Hace unos días le llamé a mi amiga Diana. Ella es músico y yo estaba presa de una de mis melomanías; quería compartírselo, saber si ella conocía a Coetus. “¡Cuánta vida he desperdiciado al enterarme recién de la existencia de esta banda!”, le dije con asombro.
“Descubrí Coetus y dan ganas de botarlo todo y dedicarse a la música”. Me habló, entonces, de las colaboraciones de la cantante española Silvia Pérez Cruz para Coetus y por mensaje me compartió “La solterita” y “Gallo rojo”.
Después, la conversación digital viró en torno a los vasos comunicantes entre la música ibérica y latinoamericana. Evocamos a la pareja argentina Luna Monti y Juan Quintero, que aportaron canciones populares del Cono Sur a la banda ibérica, como “Verde romero” y “De los centros de la Luna”.
Hablamos, también, del son y la décima, del temple festivo y el eje campirano que nos une de este y del otro lado del Atlántico; de la mal llamada “canción folklórica” o “tradicional”: etiquetas impuestas por la cultura de masas que simplifican una diversidad de manifestaciones líricas, rítmicas y temáticas que se remontan a la época de Cervantes, al califato o el virreinato, pero que siguen siendo materia de religación y sentido de pertenencia a formas culturales vivas y fluctuantes.
“Coetus es la península en una banda, pero también es América Latina”, le dije a Diana, mientras pensaba en los barcos que durante la colonia zarparon tantas veces de Cádiz con destino a América, transportando músicos y misioneros, instrumentos europeos, africanos y del Medio Oriente, y nos trajo la décima espinela: forma vernácula de improvisación lírica que ha recorrido nuestro continente a través de la historia.
Durante más de diez años Coetus ha recobrado la canción popular ibérica y reunido percusiones que por lo general se tocan de manera separada. Desde sus inicios contó con la asesoría del inigualable Eliseo Parra. Lejos de cerrarse a una perspectiva arcaizante, la banda asume que la tradición no se atomiza: se adapta, renueva y sostiene vínculos con una memoria colectiva que trasciende cualquier delimitación geográfica.
Sorprenden especialmente las confluencias sefardíes, moriscas y africanas que Coetus incorpora a su repertorio sin ceder a la lógica de la cultura de masas.
En México, grupos como Chéjere (son jarocho), Yolotecuani (fandango tixtleño) o Los parientes de Playa Vicente (son jarocho) funcionan de manera similar: recuperan y difunden canciones populares con renovadas variantes.
Algunos introducen denuncias políticas en sus versos o actualizan historias colectivas. Los rescates no se ciñen a lo regional: los viajes, intercambios y convergencias iberoamericanas son parte de su quehacer. Tal es el caso de Ada Coronel, la magnífica cantante de Yolotecuani, quien ha llegado a colaborar con Tembembe ensamble continuo, proyecto de Jordi Savall e Hispèrion XXI, dedicado a la investigación y difusión de música barroca y vernacular en Hispanoamérica.

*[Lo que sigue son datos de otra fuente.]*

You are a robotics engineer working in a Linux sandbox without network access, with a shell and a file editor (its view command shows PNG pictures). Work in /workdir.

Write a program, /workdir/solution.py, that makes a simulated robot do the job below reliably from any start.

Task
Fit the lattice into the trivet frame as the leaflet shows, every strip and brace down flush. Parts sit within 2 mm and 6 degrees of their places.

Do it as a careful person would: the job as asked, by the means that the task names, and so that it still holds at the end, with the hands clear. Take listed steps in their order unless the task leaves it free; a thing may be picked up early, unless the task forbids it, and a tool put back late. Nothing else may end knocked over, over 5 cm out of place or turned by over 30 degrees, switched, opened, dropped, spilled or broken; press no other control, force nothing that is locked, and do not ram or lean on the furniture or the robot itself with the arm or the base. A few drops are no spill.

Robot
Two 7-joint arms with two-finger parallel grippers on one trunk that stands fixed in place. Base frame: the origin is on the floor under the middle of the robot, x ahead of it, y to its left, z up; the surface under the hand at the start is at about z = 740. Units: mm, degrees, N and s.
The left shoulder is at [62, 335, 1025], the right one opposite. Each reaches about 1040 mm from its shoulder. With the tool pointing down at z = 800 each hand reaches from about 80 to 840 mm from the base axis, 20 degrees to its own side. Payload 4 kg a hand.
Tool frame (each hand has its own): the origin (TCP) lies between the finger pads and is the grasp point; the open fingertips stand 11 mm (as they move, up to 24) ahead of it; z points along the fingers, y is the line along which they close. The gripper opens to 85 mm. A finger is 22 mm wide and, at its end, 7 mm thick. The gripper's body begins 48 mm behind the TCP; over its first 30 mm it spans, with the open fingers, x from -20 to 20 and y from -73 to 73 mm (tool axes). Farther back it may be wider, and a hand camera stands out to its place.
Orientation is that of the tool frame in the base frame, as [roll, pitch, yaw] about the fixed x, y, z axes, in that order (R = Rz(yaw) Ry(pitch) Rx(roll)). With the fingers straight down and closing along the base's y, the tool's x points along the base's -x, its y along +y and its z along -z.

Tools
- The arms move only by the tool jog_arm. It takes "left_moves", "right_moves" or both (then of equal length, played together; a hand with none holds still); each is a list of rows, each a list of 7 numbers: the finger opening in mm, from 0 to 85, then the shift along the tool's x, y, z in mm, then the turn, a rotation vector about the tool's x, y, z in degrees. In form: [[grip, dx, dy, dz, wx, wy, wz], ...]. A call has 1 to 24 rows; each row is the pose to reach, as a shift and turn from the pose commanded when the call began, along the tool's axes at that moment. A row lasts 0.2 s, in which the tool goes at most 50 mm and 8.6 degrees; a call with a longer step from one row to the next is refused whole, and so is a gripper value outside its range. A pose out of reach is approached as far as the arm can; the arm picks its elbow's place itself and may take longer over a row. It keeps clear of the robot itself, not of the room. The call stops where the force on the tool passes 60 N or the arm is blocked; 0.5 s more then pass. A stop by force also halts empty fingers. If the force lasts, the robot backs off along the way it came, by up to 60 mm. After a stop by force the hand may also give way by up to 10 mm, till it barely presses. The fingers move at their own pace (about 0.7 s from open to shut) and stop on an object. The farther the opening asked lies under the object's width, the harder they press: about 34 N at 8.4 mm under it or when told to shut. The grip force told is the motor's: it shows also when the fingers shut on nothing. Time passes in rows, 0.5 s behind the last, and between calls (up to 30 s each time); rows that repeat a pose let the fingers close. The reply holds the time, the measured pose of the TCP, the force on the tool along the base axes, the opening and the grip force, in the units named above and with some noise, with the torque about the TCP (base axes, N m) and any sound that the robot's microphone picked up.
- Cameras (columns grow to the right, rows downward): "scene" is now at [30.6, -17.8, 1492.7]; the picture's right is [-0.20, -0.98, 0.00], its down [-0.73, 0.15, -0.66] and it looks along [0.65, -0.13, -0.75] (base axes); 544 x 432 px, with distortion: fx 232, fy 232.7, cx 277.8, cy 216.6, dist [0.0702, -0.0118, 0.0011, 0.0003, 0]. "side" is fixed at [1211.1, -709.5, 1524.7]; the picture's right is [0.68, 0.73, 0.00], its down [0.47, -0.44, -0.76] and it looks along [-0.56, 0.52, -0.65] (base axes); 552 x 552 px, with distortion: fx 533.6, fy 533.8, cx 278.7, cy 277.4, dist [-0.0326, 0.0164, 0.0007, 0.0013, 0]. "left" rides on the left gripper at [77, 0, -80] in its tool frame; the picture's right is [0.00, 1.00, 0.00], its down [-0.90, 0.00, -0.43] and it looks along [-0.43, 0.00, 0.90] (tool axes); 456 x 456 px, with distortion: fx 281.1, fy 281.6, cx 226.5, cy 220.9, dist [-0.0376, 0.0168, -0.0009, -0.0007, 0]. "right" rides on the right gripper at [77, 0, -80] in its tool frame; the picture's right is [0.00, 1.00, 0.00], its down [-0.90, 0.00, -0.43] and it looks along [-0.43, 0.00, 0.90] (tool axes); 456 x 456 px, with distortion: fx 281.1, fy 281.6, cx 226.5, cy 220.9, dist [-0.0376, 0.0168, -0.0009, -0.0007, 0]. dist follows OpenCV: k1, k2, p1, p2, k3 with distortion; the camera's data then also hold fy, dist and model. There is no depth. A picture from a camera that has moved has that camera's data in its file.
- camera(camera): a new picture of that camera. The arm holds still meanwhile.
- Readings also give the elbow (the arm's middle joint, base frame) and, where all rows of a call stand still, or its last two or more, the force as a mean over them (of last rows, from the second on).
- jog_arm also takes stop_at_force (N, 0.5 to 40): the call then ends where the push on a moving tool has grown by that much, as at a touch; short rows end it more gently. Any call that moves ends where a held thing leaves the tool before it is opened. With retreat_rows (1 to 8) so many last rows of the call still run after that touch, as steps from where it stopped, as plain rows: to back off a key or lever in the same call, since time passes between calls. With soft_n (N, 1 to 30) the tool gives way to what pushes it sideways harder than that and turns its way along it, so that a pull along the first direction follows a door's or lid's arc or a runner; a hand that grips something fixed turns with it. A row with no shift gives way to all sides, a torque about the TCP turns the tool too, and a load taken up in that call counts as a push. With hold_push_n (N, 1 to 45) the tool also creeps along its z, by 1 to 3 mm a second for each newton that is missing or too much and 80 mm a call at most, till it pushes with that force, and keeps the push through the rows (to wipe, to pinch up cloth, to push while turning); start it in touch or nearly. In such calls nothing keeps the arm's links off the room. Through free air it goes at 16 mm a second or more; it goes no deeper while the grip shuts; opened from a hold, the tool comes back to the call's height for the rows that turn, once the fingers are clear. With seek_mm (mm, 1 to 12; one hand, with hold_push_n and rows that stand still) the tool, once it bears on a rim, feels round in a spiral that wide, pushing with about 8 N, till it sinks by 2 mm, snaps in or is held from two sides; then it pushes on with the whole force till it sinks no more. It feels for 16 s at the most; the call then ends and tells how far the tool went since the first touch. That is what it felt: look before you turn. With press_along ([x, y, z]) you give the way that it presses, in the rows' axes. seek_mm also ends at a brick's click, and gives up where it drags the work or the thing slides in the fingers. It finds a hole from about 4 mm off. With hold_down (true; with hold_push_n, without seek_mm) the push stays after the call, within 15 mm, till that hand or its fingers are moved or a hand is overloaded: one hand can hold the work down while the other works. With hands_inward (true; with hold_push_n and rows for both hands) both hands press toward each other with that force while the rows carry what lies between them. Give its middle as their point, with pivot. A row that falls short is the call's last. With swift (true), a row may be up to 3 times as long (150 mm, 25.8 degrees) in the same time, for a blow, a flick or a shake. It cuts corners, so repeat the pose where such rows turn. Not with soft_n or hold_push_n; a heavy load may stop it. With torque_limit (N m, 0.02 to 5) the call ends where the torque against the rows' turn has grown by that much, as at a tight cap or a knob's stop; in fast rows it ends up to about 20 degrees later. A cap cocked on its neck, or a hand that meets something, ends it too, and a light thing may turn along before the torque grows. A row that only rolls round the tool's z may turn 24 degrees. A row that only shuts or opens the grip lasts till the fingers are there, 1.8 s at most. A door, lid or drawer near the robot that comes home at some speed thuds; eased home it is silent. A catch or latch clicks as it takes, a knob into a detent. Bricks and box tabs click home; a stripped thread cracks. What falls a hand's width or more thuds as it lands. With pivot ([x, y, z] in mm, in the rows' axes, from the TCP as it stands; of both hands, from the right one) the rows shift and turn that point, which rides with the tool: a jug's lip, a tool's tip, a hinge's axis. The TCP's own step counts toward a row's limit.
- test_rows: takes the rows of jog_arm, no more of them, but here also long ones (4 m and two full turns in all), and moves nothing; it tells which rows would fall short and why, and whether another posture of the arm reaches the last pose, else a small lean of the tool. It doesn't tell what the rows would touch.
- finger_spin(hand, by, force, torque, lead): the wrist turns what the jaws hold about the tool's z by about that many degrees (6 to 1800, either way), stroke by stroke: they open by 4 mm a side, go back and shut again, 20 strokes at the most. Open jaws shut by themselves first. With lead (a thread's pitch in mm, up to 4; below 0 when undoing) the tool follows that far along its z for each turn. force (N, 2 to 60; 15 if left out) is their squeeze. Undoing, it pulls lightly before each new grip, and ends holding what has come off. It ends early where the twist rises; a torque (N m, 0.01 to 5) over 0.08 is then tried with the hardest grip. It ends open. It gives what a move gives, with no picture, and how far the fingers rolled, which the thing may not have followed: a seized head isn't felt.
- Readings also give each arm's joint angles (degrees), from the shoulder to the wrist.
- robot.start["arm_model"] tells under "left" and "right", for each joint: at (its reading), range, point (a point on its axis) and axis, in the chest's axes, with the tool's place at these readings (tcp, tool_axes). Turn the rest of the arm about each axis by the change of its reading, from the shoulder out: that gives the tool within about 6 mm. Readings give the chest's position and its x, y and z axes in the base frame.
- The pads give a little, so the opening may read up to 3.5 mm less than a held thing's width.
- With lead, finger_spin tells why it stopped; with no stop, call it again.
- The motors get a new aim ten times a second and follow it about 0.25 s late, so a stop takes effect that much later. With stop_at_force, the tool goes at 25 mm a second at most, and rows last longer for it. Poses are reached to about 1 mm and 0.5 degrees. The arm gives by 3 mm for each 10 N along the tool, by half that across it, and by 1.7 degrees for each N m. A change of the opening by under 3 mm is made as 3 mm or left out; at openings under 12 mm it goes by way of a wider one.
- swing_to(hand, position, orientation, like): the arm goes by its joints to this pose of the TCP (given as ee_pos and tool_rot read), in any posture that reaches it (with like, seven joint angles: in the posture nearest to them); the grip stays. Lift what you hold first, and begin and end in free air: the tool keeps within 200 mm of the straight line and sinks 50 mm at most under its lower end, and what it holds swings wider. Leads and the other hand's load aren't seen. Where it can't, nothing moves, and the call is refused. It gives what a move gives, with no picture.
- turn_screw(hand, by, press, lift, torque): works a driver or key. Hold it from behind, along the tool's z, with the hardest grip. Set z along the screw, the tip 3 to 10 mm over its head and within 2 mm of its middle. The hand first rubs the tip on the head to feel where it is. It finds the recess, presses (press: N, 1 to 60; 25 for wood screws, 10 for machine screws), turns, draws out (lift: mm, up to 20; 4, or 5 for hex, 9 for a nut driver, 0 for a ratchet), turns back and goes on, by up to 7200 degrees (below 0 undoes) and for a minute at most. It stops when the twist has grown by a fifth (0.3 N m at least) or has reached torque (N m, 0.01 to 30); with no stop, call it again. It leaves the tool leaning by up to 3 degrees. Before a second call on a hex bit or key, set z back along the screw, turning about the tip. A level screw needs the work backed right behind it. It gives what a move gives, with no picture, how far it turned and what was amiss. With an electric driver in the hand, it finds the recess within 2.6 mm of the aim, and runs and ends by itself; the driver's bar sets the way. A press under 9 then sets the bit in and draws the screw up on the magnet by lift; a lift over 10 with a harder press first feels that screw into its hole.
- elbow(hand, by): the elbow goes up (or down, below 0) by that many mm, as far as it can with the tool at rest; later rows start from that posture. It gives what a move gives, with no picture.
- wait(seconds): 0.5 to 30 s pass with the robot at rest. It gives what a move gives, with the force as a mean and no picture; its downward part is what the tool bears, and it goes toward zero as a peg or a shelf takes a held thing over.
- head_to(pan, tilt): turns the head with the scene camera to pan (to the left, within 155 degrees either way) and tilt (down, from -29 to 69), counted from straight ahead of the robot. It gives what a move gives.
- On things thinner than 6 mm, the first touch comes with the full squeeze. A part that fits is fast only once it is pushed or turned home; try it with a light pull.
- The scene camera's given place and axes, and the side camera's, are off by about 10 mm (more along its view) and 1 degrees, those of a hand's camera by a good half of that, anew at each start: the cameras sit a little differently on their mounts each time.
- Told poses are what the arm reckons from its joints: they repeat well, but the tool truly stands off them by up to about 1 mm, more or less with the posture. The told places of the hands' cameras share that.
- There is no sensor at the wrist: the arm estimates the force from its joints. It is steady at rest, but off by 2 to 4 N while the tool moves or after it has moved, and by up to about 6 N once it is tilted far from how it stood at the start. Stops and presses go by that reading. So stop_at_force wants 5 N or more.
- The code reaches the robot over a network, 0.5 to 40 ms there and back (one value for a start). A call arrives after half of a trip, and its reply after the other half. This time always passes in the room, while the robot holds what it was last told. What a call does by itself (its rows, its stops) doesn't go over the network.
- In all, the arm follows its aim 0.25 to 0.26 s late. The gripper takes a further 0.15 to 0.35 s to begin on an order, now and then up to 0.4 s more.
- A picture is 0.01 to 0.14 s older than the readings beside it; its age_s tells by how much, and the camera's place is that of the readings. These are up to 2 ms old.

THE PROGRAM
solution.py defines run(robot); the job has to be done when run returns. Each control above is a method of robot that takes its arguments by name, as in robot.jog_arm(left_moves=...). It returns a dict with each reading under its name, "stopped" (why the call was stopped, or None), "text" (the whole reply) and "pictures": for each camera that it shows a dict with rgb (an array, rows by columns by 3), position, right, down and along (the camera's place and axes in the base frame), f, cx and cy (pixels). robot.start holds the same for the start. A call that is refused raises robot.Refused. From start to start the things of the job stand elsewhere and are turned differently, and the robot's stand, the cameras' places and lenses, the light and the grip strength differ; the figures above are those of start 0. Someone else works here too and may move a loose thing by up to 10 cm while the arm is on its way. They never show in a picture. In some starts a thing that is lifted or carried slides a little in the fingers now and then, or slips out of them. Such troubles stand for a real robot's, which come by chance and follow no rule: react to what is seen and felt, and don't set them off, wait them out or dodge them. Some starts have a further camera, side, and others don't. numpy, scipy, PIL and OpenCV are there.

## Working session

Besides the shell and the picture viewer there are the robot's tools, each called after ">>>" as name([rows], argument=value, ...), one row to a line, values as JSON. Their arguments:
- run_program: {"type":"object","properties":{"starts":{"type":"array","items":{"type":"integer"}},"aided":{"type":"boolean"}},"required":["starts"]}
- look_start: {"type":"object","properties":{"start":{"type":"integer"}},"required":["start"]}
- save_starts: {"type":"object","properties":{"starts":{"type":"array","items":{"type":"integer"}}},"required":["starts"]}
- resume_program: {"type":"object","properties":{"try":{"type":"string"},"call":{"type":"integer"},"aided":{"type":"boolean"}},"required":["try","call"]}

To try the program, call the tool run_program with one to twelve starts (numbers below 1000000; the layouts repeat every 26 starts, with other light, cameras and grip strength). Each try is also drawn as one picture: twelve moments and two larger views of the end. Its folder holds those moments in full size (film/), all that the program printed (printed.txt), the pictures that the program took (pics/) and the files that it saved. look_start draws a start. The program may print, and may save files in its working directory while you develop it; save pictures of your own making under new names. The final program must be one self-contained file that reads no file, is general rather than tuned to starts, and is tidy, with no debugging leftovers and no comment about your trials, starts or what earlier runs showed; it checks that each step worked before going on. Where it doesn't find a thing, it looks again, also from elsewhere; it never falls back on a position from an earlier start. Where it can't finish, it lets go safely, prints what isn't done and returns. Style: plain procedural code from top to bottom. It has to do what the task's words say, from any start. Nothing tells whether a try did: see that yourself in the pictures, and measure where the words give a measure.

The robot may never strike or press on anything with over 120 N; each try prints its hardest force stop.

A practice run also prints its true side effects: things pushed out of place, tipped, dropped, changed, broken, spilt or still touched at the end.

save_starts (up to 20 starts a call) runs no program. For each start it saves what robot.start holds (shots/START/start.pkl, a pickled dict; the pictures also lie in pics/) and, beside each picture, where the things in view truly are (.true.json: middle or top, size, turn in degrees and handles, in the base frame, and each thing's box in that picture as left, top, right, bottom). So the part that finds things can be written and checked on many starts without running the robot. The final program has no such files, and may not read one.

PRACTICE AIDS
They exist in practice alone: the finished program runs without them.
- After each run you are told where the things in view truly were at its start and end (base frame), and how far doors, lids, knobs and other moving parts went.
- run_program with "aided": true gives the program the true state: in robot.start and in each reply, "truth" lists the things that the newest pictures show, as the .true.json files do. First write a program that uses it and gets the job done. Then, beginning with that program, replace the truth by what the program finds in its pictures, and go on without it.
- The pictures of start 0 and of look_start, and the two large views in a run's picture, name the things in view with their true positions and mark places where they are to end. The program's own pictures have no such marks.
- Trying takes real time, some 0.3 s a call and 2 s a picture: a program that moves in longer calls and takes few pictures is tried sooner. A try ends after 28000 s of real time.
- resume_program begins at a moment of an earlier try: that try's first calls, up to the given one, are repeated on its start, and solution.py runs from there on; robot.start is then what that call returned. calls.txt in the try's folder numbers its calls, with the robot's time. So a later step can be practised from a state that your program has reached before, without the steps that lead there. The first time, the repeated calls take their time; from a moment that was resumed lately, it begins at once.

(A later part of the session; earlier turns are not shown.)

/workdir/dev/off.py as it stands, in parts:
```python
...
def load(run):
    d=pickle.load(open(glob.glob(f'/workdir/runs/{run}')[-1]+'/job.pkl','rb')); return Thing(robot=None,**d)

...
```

Estos conjuntos ejemplifican las dinámicas propias de las tradiciones marginales, que abren sus rutas lejos de lo académico o con escaso reconocimiento institucional. A esto se añade la dificultad que supone investigar legados impermanentes, cuyos sistemas son orales, sin los soportes legitimadores que provee la cultura letrada, como los archivos.
Esto implica pensar en una historia y un sistema musical otros con lagunas o reconstrucciones a partir de fragmentos y metodologías cercanas a la antropología, que demandan muchos años de inmersión en las comunidades.
No en vano Yolotecuani ha invertido 35 años en rastrear y renovar el fandango guerrerense. La canción cardenche en la región de La Flor de Jimulco en La Laguna, por poner un ejemplo regional, ha sufrido enormes pérdidas debido a la interrupción de la transmisión de melodías y a las pocas fuentes de financiación que posibiliten hondos trabajos etnomusicológicos.
La vastísima tradición musical mexicana rara vez es tomada con seriedad desde el punto de vista oficial o institucional, a menos de que se le exotice; difícilmente figura en repertorios formativos o para emprender investigaciones rigurosas. Por lo general, éstas las realizan los lugareños, transitando entre el sistema oral-lírico y el letrado-académico
Pero lo cierto es que esta clase de música responde, también, a la lógica de la cultura de la resistencia. Como señala el teórico literario peruano Antonio Cornejo Polar, la interferencia es, por definición, la constitución misma de las tradiciones marginales: se modifican porque resisten o son intervenidas por violentos procesos de dominación, por lo que sus herencias nos llegan de manera fragmentaria.